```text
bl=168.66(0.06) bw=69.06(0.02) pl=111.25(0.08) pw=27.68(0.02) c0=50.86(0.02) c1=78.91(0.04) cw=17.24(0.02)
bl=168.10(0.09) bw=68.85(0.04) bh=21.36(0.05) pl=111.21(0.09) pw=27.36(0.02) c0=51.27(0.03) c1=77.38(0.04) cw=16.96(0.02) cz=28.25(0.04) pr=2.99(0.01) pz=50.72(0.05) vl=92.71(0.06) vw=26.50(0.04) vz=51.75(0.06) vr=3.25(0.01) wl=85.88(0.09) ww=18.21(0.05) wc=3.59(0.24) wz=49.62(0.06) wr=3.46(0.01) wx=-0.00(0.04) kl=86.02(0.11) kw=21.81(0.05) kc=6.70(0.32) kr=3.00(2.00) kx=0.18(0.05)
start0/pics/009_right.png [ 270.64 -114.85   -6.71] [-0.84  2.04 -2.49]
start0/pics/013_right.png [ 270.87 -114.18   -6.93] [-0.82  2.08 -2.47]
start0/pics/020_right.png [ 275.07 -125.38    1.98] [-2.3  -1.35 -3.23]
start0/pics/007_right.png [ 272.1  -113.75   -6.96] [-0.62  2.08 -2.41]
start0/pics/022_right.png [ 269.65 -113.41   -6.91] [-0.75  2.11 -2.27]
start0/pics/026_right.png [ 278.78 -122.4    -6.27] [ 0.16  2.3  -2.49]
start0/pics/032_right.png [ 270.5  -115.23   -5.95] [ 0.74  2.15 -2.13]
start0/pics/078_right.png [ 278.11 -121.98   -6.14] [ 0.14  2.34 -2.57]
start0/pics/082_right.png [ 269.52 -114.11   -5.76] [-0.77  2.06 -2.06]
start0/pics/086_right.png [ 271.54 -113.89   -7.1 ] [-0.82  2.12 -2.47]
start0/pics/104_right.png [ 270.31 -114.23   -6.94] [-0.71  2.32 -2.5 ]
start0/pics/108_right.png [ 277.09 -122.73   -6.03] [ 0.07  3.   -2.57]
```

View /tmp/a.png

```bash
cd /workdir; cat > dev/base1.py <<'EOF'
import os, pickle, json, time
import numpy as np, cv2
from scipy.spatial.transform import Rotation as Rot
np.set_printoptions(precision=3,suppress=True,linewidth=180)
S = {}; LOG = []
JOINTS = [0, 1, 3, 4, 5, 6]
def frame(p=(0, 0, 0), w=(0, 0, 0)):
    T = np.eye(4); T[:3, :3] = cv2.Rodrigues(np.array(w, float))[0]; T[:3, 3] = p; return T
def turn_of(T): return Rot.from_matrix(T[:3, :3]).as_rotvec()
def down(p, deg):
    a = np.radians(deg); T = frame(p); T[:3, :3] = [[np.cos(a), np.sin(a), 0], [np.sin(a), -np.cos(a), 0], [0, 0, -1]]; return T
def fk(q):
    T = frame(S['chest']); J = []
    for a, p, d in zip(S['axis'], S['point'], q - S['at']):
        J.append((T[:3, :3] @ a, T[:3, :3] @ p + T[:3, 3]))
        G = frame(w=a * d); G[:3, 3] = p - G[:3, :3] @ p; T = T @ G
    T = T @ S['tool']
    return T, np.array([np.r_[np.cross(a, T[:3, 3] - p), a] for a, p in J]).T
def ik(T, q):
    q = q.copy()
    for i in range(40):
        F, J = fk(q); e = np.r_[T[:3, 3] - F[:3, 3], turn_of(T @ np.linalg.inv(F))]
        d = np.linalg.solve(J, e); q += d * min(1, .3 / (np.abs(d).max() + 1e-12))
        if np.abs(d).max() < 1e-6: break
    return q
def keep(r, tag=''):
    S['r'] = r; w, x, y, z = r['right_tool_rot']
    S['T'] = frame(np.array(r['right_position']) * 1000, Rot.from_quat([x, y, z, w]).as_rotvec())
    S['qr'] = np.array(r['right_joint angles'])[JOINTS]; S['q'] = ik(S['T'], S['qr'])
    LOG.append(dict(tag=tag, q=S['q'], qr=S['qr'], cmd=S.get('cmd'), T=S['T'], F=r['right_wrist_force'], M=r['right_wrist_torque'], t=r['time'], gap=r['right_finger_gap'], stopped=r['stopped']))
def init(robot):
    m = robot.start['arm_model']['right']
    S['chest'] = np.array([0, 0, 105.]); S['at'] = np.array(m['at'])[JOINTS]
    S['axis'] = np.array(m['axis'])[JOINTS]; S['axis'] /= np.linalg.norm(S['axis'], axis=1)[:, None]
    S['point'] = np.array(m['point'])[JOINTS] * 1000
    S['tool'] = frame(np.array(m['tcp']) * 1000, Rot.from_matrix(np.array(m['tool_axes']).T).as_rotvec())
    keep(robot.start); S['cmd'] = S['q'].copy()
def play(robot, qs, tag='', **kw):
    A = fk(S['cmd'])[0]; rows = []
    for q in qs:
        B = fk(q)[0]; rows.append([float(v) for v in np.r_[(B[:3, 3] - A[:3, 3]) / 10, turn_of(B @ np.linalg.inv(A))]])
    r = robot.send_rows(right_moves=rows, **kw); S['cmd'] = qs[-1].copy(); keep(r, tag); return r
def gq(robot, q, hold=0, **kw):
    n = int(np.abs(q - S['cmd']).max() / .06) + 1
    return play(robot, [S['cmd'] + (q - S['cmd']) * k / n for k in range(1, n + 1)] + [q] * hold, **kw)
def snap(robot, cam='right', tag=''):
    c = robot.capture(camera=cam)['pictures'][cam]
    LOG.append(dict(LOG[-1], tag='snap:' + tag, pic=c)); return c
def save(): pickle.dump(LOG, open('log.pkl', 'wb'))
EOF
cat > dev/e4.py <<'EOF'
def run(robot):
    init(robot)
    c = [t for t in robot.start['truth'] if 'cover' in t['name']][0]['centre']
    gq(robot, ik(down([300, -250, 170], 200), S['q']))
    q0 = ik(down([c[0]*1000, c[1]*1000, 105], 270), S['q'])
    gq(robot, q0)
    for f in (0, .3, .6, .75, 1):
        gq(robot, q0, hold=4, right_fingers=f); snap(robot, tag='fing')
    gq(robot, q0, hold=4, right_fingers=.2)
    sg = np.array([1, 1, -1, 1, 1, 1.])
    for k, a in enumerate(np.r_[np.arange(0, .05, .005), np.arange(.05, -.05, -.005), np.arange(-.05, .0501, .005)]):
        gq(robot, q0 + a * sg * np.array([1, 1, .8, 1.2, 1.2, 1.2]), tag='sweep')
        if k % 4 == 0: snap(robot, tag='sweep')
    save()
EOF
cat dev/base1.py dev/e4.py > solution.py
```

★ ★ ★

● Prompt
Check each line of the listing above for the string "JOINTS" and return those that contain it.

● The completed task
JOINTS = [0, 1, 3, 4, 5, 6]
    S['qr'] = np.array(r['right_joint angles'])[JOINTS]; S['q'] = ik(S['T'], S['qr'])
    S['chest'] = np.array([0, 0, 105.]); S['at'] = np.array(m['at'])[JOINTS]
    S['axis'] = np.array(m['axis'])[JOINTS]; S['axis'] /= np.linalg.norm(S['axis'], axis=1)[:, None]
    S['point'] = np.array(m['point'])[JOINTS] * 1000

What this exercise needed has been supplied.